Peran keluarga sangat penting untuk bisa memutus rantai obesitas karena dalam keluarga bisa diciptakan kebiasaan-kebiasaan baik terkait perubahan pola perilaku. Selain itu, penting juga untuk melakukan skrining kesehatan enam bulan sekali.
”Peran keluarga sangat penting untuk bisa memutus rantai obesitas karena dalam keluarga bisa diciptakan kebiasaan-kebiasaan baik terkait perubahan pola perilaku.
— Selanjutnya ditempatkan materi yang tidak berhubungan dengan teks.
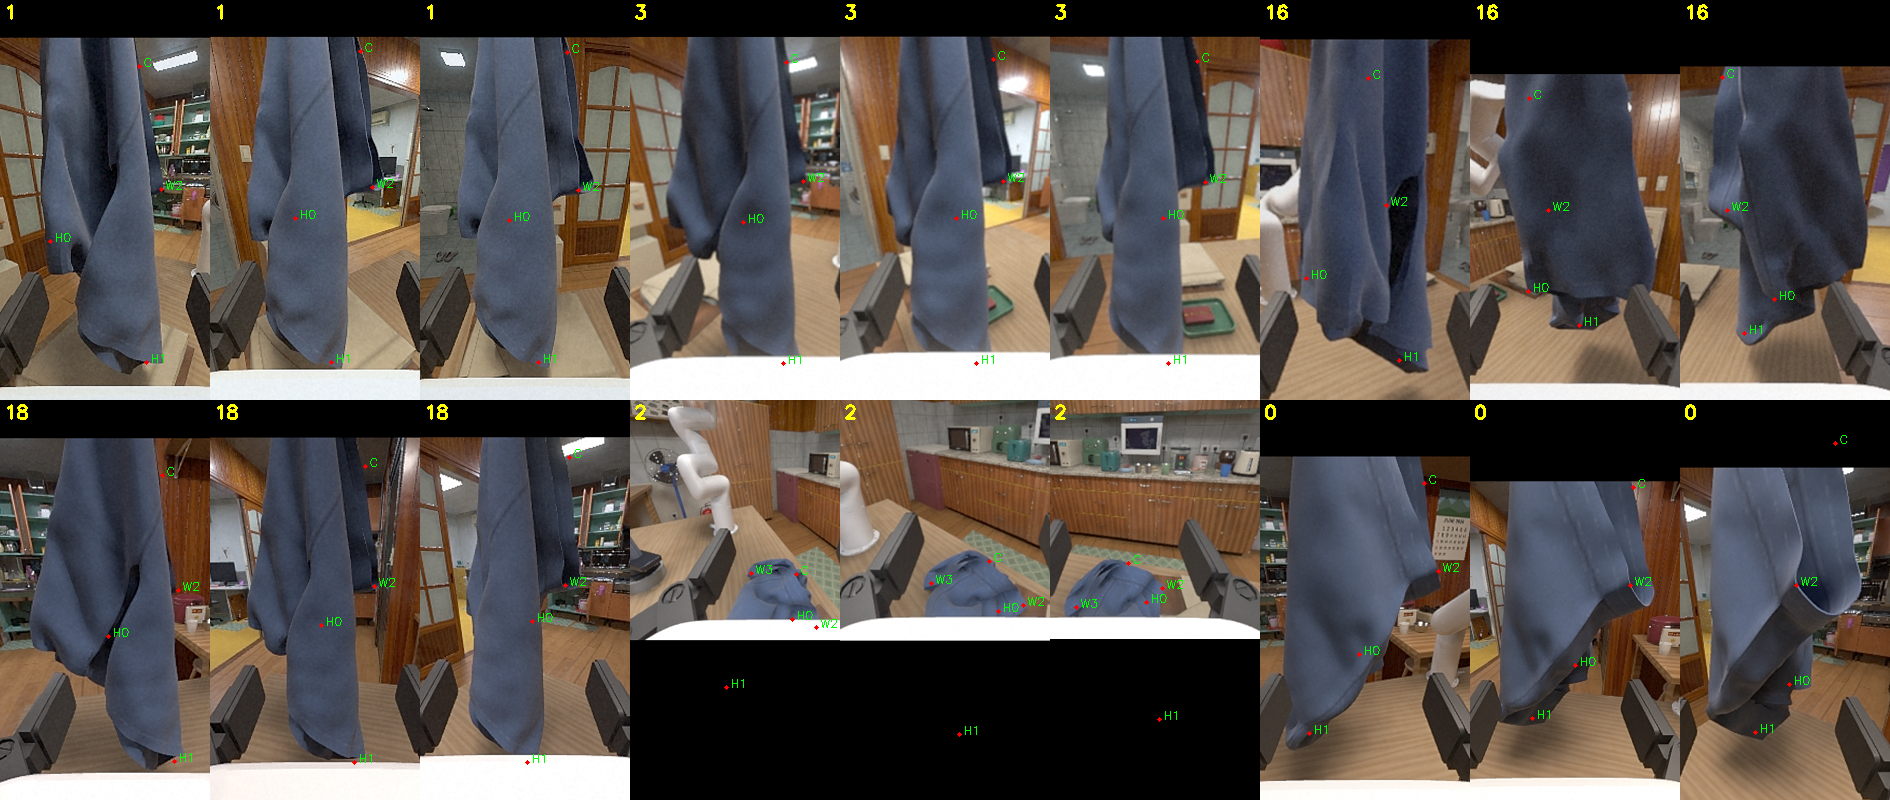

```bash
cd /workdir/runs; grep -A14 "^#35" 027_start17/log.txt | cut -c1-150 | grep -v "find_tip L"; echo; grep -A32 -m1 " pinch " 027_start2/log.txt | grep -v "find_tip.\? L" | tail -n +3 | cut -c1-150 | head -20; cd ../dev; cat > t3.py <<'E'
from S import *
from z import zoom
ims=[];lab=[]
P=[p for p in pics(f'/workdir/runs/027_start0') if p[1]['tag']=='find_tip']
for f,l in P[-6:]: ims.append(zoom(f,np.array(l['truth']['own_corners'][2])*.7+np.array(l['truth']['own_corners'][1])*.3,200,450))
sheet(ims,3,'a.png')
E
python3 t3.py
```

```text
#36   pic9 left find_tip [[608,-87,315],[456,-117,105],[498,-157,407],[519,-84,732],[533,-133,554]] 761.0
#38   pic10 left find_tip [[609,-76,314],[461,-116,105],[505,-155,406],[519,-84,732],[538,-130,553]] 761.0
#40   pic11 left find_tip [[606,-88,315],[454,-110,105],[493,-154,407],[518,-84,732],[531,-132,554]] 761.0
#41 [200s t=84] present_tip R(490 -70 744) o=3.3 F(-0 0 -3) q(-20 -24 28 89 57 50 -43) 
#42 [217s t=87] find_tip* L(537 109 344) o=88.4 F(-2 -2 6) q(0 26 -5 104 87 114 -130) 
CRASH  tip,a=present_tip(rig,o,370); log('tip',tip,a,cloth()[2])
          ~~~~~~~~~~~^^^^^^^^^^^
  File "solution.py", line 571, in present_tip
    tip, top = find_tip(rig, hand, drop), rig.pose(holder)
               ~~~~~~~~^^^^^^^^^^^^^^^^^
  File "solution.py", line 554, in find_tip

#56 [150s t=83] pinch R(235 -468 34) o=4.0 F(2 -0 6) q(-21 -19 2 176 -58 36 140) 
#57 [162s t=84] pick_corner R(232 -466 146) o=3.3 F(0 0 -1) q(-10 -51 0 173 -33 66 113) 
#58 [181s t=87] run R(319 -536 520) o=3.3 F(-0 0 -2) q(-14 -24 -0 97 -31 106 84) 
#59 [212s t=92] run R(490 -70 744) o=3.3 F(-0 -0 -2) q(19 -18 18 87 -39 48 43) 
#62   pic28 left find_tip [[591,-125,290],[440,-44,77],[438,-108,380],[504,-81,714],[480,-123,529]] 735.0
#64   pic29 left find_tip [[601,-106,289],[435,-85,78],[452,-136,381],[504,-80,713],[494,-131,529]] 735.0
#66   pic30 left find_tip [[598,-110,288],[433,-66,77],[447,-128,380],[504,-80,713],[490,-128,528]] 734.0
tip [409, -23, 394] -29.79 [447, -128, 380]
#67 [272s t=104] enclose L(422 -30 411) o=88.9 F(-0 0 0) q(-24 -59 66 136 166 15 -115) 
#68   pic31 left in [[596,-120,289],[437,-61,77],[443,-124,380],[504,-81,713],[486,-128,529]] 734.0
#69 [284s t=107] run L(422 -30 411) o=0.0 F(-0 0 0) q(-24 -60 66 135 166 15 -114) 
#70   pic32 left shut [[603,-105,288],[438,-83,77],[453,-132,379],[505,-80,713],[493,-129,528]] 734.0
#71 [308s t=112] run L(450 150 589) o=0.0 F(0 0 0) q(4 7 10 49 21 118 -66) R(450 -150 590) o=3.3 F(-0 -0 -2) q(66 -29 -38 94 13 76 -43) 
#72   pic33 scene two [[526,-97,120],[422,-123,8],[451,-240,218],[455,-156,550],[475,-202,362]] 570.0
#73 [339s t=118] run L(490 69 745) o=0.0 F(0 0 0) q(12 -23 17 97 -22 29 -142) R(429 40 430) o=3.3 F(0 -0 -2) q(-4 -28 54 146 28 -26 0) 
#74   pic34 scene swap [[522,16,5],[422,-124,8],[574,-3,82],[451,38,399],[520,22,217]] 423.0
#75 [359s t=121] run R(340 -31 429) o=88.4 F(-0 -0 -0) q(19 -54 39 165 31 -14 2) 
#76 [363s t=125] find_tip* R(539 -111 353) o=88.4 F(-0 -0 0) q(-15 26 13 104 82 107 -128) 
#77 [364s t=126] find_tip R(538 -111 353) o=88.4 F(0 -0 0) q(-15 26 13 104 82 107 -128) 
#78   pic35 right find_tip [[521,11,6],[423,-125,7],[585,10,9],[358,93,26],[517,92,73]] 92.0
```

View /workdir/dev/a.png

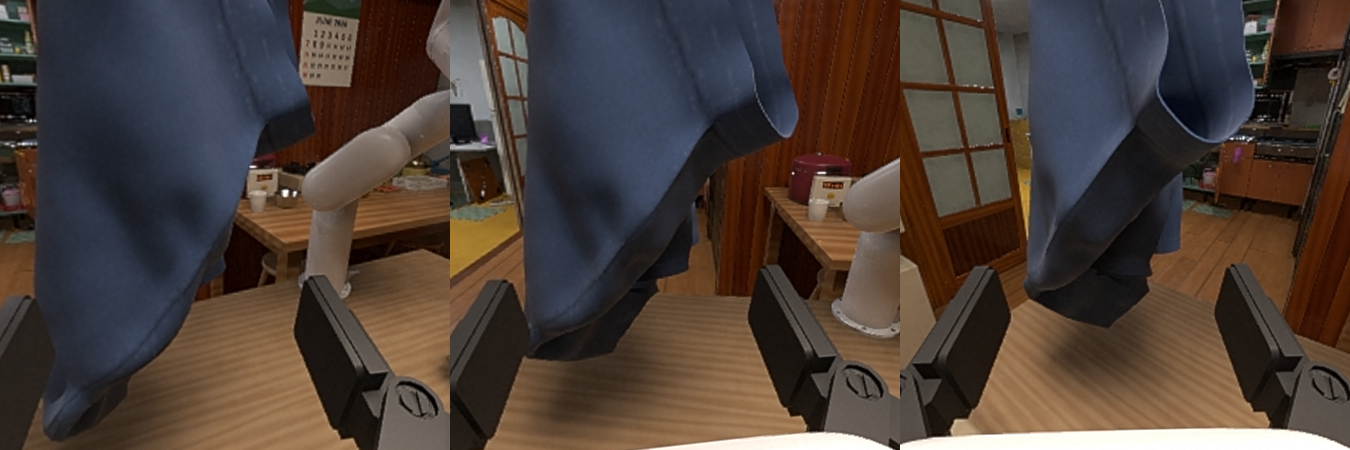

Selain itu, penting juga untuk melakukan skrining kesehatan enam bulan sekali,” lanjut Eva.
Pilihan kemasan Selain itu, masyarakat diminta agar memperhatikan label kemasan makanan dan minuman untuk membatasi asupan gula, garam, dan lemak. Dalam sehari, batas maksimal konsumsi gula seseorang adalah 50 gram, garam sebesar 1 gram, dan lemak sebesar 67 gram.
”Dengan selalu cermat membaca label kemasan dan menjadikannya sebagai kebiasaan, masyarakat akan lebih cerdas untuk memilah zat gizi apa yang harus dipenuhi dan yang harus dibatasi agar terhindar dari berbagai penyakit, salah satunya obesitas,” tutur Pengawas Farmasi Makanan Ahli Muda Badan Pengawas Obat dan Makanan (BPOM) Meliza Suhartatik.
Meliza menjelaskan, salah satu cara untuk memudahkan masyarakat memilih makanan dan minuman yang lebih sehat adalah mencantumkan keterangan logo ”Pilihan Lebih Sehat” pada kemasan yang memenuhi kriteria kandungan gula, garam, lemak, dan zat gizi lainnya. Dengan begitu, masyarakat diharapkan bijak memilih produk dan tetap mengonsumsinya dalam jumlah yang wajar.